> > Se a Pantelleria è vietato nascere

Se a Pantelleria è vietato nascere

Il paradosso del punto nascita di Pantelleria

Da otto anni un decreto perseguita Pantelleria: venire alla luce nel punto nascita della propria isola è un lusso, un capriccio o un diritto?

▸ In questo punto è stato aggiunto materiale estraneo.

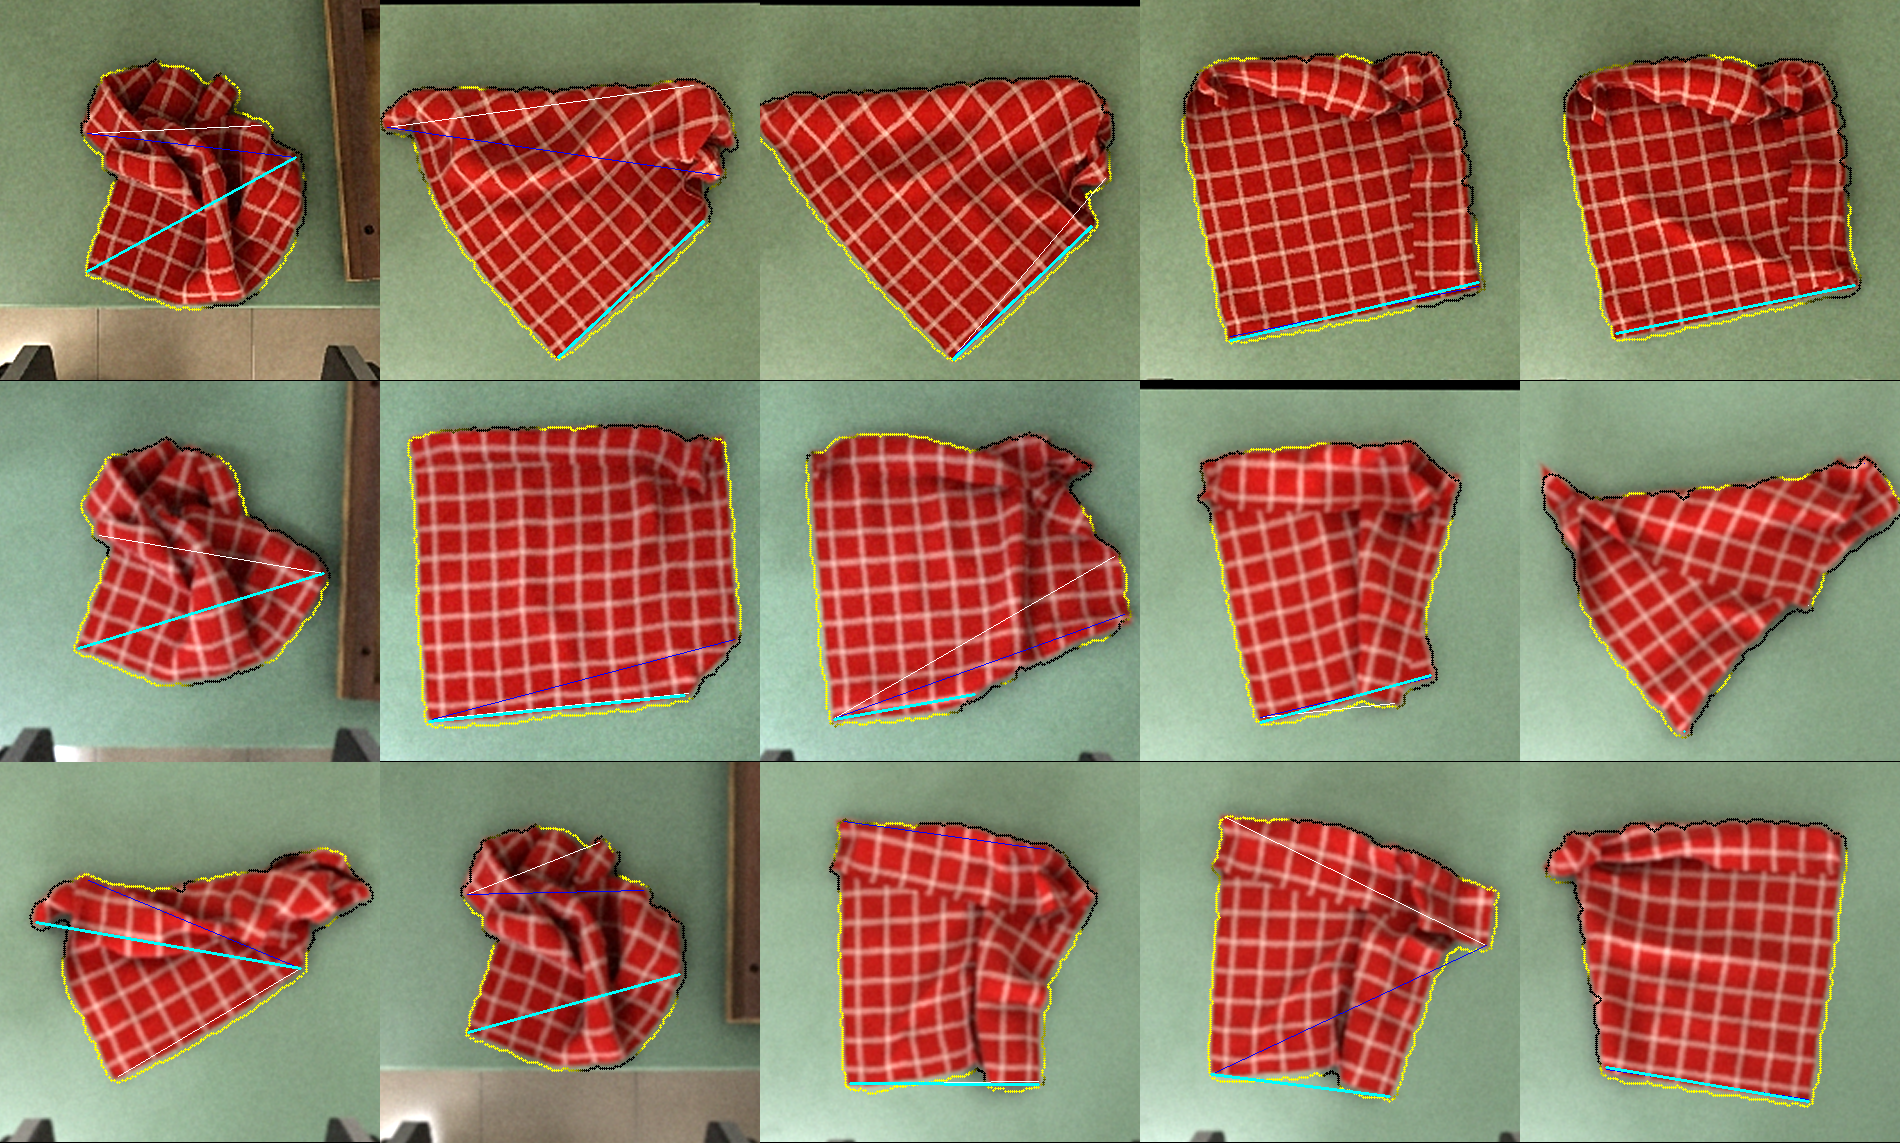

Pantelleria è molto diversa da Lampedusa: è tutta scogli, e di difficile approdo. I migranti arrivano, ma meno, e solo dalla rotta tunisina. Non c’è una spiaggia, e dunque neanche lo spettacolo delle uova deposte dalle tartarughe, la schiusa e la corsa disordinata e felice dei neonati verso l’acqua. Il guaio è che sull’isola rischiano di non nascere neppure gli umani. È per questo – anche per questo- che un gruppo di donne picchetta da giorni, sotto soli e piogge di fine estate l’ospedale davanti al porto. Non ce l’hanno con l’ospedale, e tanto meno con la dozzina di medici – metà dei quali stanziali, gli altri in trasferta – né con gli infermieri, che fanno del loro meglio. Ce l’hanno con un decreto che da otto anni perseguita l’isola, 7500 abitanti, più vicina alla Tunisia (70 chilometri di mare) che alla Sicilia (110 chilometri, 6/7 ore di traghetto). Il decreto prevede che là dove in un ospedale nascano meno di 500 bambini l’anno, il punto nascita debba essere chiuso. Poiché lo stesso decreto stabilisce anche che il punto nascita alternativo debba essere entro i 100 chilometri, cosa qui impossibile. Così per anni e fino allo scorso gennaio si è andati avanti per deroghe: l’ultimo parto isolano è del 25 gennaio 2020. Poi viaggi per nave o per aereo delle partorienti, di mariti, di nonne: 9 parti lontano da casa, e in tempi di Covid, uno spettro che finora ha risparmiato l’isola.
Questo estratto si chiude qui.